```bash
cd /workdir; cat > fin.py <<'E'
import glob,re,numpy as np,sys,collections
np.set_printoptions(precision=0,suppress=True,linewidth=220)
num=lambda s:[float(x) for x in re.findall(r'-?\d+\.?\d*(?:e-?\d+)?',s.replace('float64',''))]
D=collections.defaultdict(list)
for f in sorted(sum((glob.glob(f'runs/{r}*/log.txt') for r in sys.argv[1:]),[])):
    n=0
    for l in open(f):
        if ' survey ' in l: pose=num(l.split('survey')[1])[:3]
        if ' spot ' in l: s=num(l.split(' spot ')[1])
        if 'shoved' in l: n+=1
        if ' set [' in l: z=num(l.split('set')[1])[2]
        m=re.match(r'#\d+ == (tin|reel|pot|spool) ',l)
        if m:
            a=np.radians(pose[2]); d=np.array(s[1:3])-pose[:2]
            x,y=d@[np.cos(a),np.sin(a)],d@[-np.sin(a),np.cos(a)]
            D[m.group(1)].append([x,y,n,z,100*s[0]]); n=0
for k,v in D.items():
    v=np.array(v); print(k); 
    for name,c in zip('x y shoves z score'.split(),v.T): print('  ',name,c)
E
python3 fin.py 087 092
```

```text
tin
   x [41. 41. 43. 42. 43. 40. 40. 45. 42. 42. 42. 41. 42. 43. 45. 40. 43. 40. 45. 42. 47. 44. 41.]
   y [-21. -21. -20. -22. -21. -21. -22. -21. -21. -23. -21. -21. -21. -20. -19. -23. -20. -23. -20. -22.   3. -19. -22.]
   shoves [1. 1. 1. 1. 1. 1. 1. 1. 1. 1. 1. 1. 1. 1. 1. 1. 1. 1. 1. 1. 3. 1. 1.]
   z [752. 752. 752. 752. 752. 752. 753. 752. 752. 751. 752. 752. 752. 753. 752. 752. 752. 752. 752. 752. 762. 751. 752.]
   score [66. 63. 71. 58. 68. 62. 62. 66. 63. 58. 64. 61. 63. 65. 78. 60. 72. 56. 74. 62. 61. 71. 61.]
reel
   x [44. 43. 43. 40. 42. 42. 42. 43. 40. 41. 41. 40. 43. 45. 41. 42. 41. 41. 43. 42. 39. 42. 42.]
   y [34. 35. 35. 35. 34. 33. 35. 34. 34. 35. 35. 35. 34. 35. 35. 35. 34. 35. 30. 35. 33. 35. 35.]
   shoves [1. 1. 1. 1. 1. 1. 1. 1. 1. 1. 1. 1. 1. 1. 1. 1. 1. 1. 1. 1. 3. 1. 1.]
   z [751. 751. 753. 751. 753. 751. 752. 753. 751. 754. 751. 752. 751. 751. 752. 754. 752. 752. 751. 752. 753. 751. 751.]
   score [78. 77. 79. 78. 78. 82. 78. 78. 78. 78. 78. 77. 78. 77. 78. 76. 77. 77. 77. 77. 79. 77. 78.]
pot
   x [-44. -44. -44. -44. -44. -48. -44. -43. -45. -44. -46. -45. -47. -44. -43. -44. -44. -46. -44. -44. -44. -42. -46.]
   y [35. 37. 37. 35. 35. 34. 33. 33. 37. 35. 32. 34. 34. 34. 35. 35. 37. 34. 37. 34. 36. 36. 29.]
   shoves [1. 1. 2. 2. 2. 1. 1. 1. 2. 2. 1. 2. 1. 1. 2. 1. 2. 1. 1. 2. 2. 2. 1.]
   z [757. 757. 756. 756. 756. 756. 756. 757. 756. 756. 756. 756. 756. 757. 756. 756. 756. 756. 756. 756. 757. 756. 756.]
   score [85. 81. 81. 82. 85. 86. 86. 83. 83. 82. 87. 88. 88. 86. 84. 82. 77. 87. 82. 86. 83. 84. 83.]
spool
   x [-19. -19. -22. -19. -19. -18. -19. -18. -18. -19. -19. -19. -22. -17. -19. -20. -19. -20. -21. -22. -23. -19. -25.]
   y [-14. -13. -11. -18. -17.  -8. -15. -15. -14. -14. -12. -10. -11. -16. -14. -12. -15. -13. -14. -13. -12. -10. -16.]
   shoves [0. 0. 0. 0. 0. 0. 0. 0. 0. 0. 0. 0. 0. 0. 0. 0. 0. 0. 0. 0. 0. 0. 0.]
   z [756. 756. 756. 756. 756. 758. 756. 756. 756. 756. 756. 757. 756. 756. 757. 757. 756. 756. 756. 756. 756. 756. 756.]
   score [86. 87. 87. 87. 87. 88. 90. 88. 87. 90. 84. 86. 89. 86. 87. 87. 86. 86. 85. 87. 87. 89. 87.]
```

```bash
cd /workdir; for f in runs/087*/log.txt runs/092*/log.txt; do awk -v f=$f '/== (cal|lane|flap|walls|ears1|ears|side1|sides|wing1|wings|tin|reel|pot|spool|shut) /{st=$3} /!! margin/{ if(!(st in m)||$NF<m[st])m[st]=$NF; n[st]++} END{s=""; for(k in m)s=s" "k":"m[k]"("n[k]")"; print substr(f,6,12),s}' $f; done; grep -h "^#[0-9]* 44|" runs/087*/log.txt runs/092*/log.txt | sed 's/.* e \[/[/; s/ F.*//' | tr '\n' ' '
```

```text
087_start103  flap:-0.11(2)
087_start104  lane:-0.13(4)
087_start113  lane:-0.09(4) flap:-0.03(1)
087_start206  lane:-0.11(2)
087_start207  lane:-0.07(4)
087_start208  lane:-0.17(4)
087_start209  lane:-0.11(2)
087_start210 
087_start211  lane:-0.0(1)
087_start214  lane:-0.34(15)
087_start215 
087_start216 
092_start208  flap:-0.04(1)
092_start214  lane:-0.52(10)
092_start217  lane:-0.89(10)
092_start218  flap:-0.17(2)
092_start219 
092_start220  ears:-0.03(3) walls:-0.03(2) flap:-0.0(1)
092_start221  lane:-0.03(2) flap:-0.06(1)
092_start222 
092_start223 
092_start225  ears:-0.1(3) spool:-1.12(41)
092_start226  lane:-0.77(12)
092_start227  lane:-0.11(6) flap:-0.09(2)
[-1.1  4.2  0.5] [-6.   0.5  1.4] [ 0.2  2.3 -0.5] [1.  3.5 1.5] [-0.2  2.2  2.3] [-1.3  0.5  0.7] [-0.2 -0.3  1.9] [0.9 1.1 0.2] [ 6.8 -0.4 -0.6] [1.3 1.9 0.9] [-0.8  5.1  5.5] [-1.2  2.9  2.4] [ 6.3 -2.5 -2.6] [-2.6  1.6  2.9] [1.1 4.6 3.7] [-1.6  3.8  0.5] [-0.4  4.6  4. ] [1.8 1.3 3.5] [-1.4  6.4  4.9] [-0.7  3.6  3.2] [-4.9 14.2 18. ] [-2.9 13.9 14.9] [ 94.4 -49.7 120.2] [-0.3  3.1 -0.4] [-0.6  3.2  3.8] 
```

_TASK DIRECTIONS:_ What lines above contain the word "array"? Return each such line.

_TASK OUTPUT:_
            a=np.radians(pose[2]); d=np.array(s[1:3])-pose[:2]
    v=np.array(v); print(k); 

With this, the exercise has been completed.